This division results in confusion among the stakeholders, because they are
now faced with a difficult choice in organisational, institutional or national
policy. In an attempt to identify the extent of this dilemma, this paper
looks at the sentiment of the public (stakeholders) with respect to OER and
MOOC.
‘Sentiment’, as described by Pang and Lee (2008, p. 1), is the automatic
analysis of evaluative text and tracking of the predictive judgments.
Therefore, the activity of sentiment analysis can be best explained as ‘the
computational treatment of opinion, sentiment, and subjectivity in text’

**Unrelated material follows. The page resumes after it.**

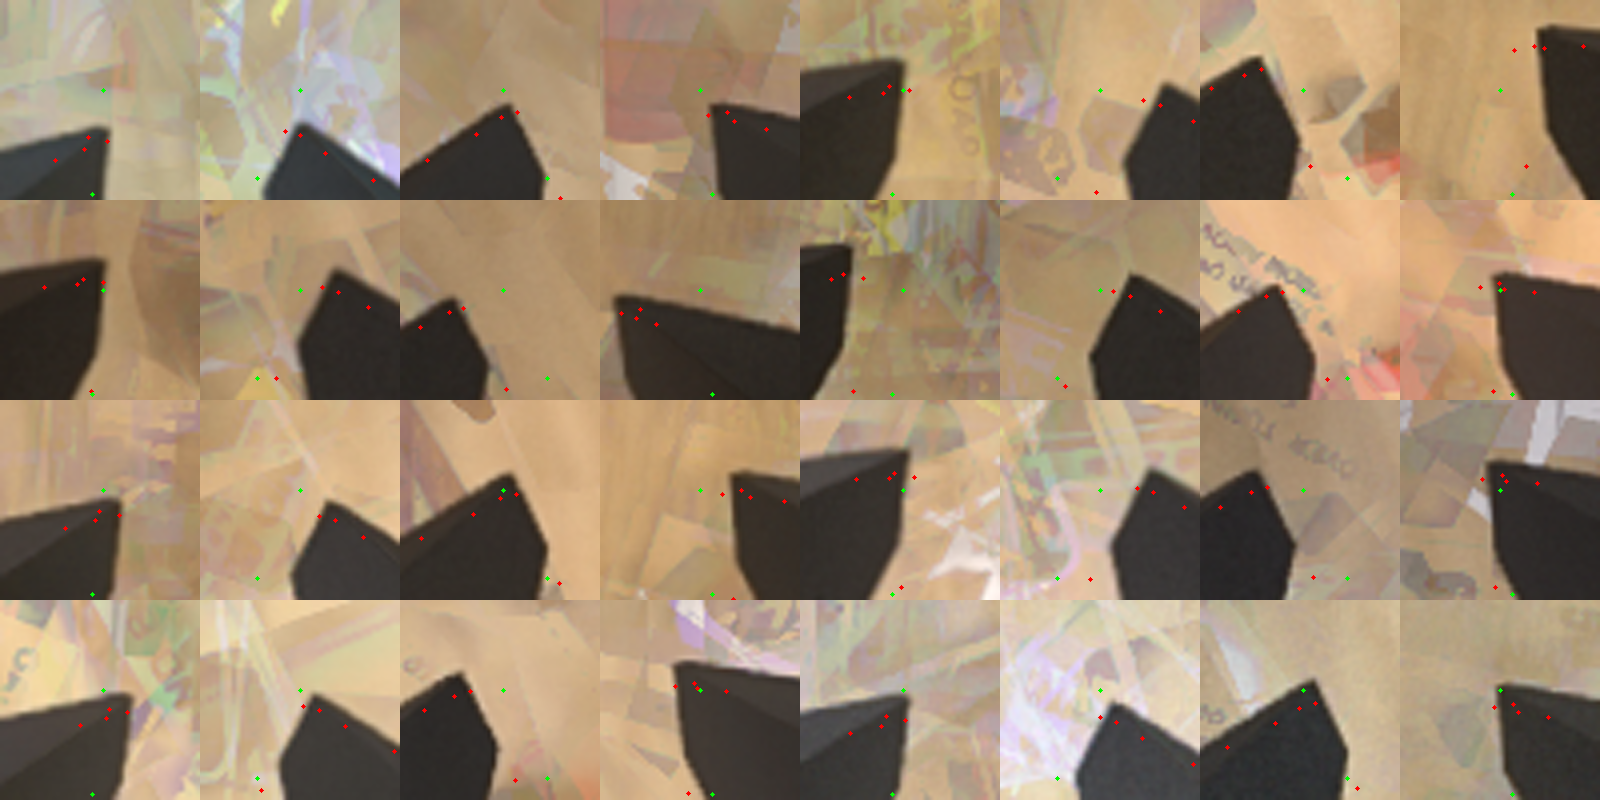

(Pang & Lee, 2008, p. 1). Relating this to social media, Zabin and Jefferies
(2008, p. 327) argue that
With the explosion of Web 2.0 platforms such as blogs, discussion
forums, peer-to-peer networks, and various other types of social media
. . . consumers have at their disposal a soapbox of unprecedented
reach and power by which to share their brand experiences and
opinions, positive or negative, regarding any product or service. As
major companies are increasingly coming to realize, these consumer
voices can wield enormous influence in shaping the opinions of
other consumers — and, ultimately, their brand loyalties, their
purchase decisions, and their own brand advocacy. . . . Companies can
respond to the consumer insights they generate through social media
monitoring and analysis by modifying their marketing messages, brand
positioning, product development, and other activities accordingly.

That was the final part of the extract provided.